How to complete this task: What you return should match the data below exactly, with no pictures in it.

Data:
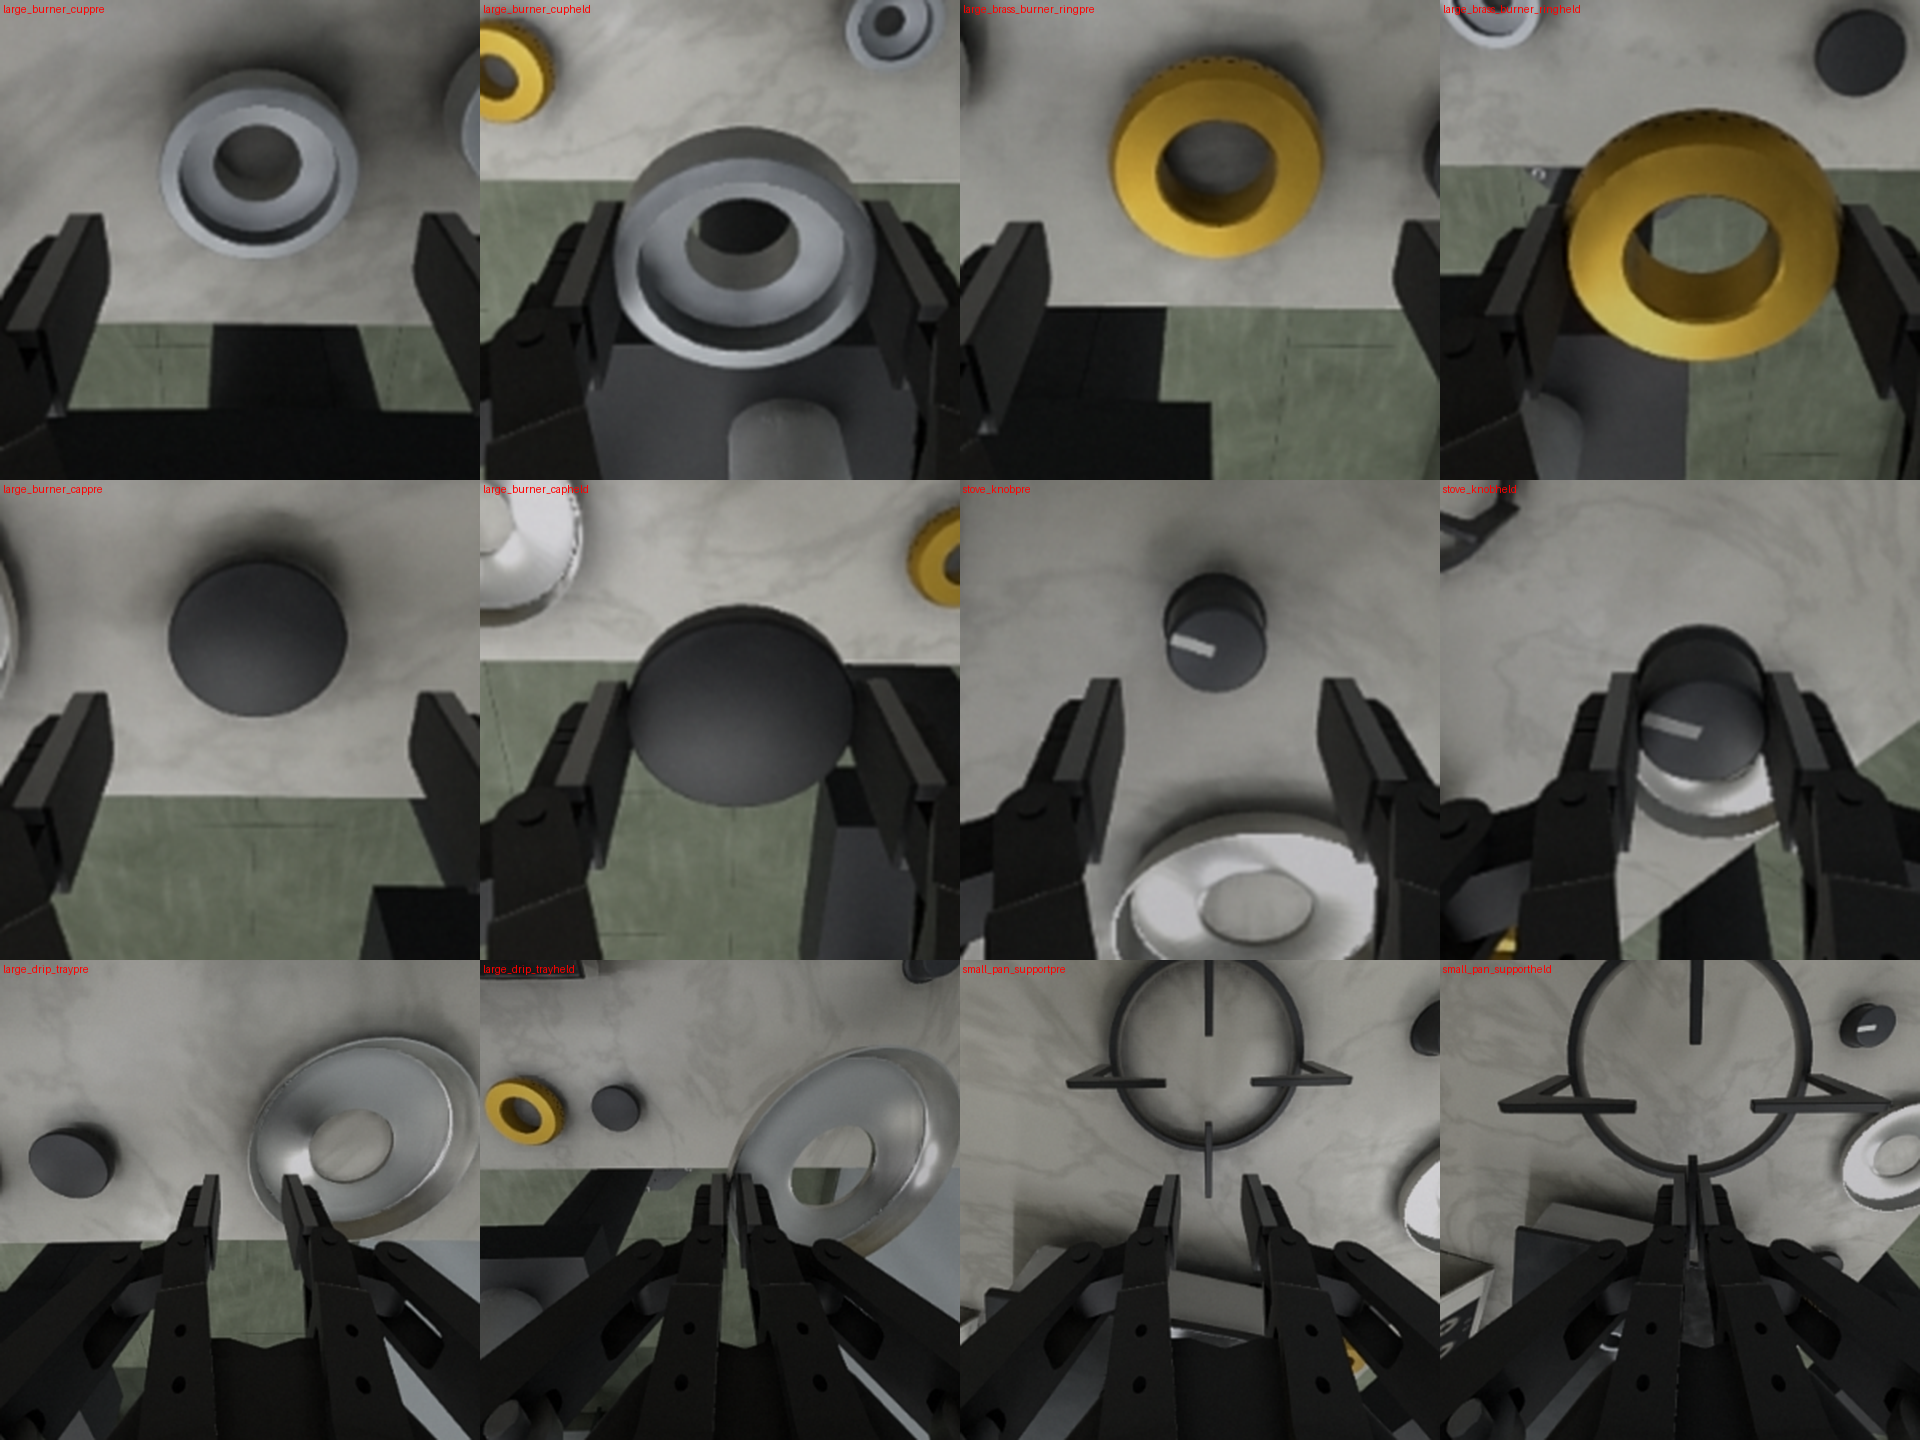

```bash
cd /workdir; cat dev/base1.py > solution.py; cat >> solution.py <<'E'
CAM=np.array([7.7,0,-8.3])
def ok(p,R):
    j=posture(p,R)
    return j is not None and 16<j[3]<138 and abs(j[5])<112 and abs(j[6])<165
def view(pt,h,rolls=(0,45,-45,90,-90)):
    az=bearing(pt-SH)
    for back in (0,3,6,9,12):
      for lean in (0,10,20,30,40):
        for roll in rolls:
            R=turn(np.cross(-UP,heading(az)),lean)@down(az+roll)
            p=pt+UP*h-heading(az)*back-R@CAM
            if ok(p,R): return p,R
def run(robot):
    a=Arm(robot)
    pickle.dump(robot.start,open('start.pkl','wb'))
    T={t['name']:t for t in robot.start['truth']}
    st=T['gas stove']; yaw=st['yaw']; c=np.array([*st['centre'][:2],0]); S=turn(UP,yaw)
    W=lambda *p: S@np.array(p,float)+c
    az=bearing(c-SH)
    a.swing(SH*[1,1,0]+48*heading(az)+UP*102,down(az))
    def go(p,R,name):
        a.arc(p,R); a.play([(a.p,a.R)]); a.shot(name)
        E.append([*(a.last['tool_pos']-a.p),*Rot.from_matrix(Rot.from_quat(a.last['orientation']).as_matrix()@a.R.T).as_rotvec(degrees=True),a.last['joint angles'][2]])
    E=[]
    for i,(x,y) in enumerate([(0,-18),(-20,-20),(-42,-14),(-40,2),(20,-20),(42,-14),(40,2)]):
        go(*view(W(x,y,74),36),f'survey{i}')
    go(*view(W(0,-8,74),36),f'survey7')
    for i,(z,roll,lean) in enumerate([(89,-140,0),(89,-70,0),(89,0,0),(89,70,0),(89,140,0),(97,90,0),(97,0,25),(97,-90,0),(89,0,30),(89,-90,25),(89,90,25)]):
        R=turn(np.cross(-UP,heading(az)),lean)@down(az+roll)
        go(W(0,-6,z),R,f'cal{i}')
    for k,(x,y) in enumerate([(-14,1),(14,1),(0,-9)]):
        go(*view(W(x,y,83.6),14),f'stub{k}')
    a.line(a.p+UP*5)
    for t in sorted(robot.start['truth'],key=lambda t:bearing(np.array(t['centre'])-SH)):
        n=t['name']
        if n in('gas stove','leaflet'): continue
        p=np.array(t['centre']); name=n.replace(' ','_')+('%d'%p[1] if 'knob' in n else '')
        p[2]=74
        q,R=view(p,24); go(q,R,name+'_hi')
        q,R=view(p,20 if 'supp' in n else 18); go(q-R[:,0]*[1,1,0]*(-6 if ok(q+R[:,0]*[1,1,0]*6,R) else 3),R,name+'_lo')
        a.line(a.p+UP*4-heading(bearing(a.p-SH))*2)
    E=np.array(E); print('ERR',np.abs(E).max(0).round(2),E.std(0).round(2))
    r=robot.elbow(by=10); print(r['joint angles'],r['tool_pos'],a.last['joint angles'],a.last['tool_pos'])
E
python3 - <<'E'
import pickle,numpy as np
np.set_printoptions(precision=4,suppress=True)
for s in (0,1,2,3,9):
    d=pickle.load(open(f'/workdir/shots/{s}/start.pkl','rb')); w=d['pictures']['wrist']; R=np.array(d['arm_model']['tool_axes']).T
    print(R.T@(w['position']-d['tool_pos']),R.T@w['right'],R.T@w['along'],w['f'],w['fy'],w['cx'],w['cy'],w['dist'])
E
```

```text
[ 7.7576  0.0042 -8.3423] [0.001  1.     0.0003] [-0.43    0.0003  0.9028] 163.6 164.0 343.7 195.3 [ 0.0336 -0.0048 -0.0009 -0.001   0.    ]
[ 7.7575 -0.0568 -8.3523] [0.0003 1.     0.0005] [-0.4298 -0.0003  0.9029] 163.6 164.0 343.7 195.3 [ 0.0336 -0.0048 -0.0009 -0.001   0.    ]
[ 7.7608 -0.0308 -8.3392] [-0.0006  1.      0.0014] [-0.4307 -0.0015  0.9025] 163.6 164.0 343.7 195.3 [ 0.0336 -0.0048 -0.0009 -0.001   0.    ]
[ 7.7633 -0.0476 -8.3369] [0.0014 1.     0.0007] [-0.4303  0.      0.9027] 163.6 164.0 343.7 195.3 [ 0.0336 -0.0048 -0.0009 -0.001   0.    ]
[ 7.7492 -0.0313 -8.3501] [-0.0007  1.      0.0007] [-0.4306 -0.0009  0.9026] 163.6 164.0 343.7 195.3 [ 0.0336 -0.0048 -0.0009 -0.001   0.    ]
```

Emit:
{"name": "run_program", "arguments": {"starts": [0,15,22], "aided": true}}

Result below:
```bash
cd /workdir; cat dev/base1.py > solution.py; cat >> solution.py <<'E'
CAM=np.array([7.7,0,-8.3])
def ok(p,R):
    j=posture(p,R)
    return j is not None and 16<j[3]<138 and abs(j[5])<112 and abs(j[6])<165
def view(pt,h,rolls=(0,45,-45,90,-90)):
    az=bearing(pt-SH)
    for back in (0,3,6,9,12):
      for lean in (0,10,20,30,40):
        for roll in rolls:
            R=turn(np.cross(-UP,heading(az)),lean)@down(az+roll)
            p=pt+UP*h-heading(az)*back-R@CAM
            if ok(p,R): return p,R
def run(robot):
    a=Arm(robot)
    pickle.dump(robot.start,open('start.pkl','wb'))
    T={t['name']:t for t in robot.start['truth']}
    st=T['gas stove']; yaw=st['yaw']; c=np.array([*st['centre'][:2],0]); S=turn(UP,yaw)
    W=lambda *p: S@np.array(p,float)+c
    az=bearing(c-SH)
    a.swing(SH*[1,1,0]+48*heading(az)+UP*102,down(az))
    def go(p,R,name):
        a.arc(p,R); a.play([(a.p,a.R)]); a.shot(name)
        E.append([*(a.last['tool_pos']-a.p),*Rot.from_matrix(Rot.from_quat(a.last['orientation']).as_matrix()@a.R.T).as_rotvec(degrees=True),a.last['joint angles'][2]])
    E=[]
    for i,(x,y) in enumerate([(0,-18),(-20,-20),(-42,-14),(-40,2),(20,-20),(42,-14),(40,2)]):
        go(*view(W(x,y,74),36),f'survey{i}')
    go(*view(W(0,-8,74),36),f'survey7')
    for i,(z,roll,lean) in enumerate([(89,-140,0),(89,-70,0),(89,0,0),(89,70,0),(89,140,0),(97,90,0),(97,0,25),(97,-90,0),(89,0,30),(89,-90,25),(89,90,25)]):
        R=turn(np.cross(-UP,heading(az)),lean)@down(az+roll)
        go(W(0,-6,z),R,f'cal{i}')
    for k,(x,y) in enumerate([(-14,1),(14,1),(0,-9)]):
        go(*view(W(x,y,83.6),14),f'stub{k}')
    a.line(a.p+UP*5)
    for t in sorted(robot.start['truth'],key=lambda t:bearing(np.array(t['centre'])-SH)):
        n=t['name']
        if n in('gas stove','leaflet'): continue
        p=np.array(t['centre']); name=n.replace(' ','_')+('%d'%p[1] if 'knob' in n else '')
        p[2]=74
        q,R=view(p,24); go(q,R,name+'_hi')
        q,R=view(p,20 if 'supp' in n else 18); go(q-R[:,0]*[1,1,0]*(-6 if ok(q+R[:,0]*[1,1,0]*6,R) else 3),R,name+'_lo')
        a.line(a.p+UP*4-heading(bearing(a.p-SH))*2)
    E=np.array(E); print('ERR',np.abs(E).max(0).round(2),E.std(0).round(2))
    r=robot.elbow(by=10); print(r['joint angles'],r['tool_pos'],a.last['joint angles'],a.last['tool_pos'])
E
python3 - <<'E'
import pickle,numpy as np
np.set_printoptions(precision=4,suppress=True)
for s in (0,1,2,3,9):
    d=pickle.load(open(f'/workdir/shots/{s}/start.pkl','rb')); w=d['pictures']['wrist']; R=np.array(d['arm_model']['tool_axes']).T
    print(R.T@(w['position']-d['tool_pos']),R.T@w['right'],R.T@w['along'],w['f'],w['fy'],w['cx'],w['cy'],w['dist'])
E
```

```text
[ 7.7576  0.0042 -8.3423] [0.001  1.     0.0003] [-0.43    0.0003  0.9028] 163.6 164.0 343.7 195.3 [ 0.0336 -0.0048 -0.0009 -0.001   0.    ]
[ 7.7575 -0.0568 -8.3523] [0.0003 1.     0.0005] [-0.4298 -0.0003  0.9029] 163.6 164.0 343.7 195.3 [ 0.0336 -0.0048 -0.0009 -0.001   0.    ]
[ 7.7608 -0.0308 -8.3392] [-0.0006  1.      0.0014] [-0.4307 -0.0015  0.9025] 163.6 164.0 343.7 195.3 [ 0.0336 -0.0048 -0.0009 -0.001   0.    ]
[ 7.7633 -0.0476 -8.3369] [0.0014 1.     0.0007] [-0.4303  0.      0.9027] 163.6 164.0 343.7 195.3 [ 0.0336 -0.0048 -0.0009 -0.001   0.    ]
[ 7.7492 -0.0313 -8.3501] [-0.0007  1.      0.0007] [-0.4306 -0.0009  0.9026] 163.6 164.0 343.7 195.3 [ 0.0336 -0.0048 -0.0009 -0.001   0.    ]
```

Emit:
{"name": "run_program", "arguments": {"starts": [0,15,22], "aided": true}}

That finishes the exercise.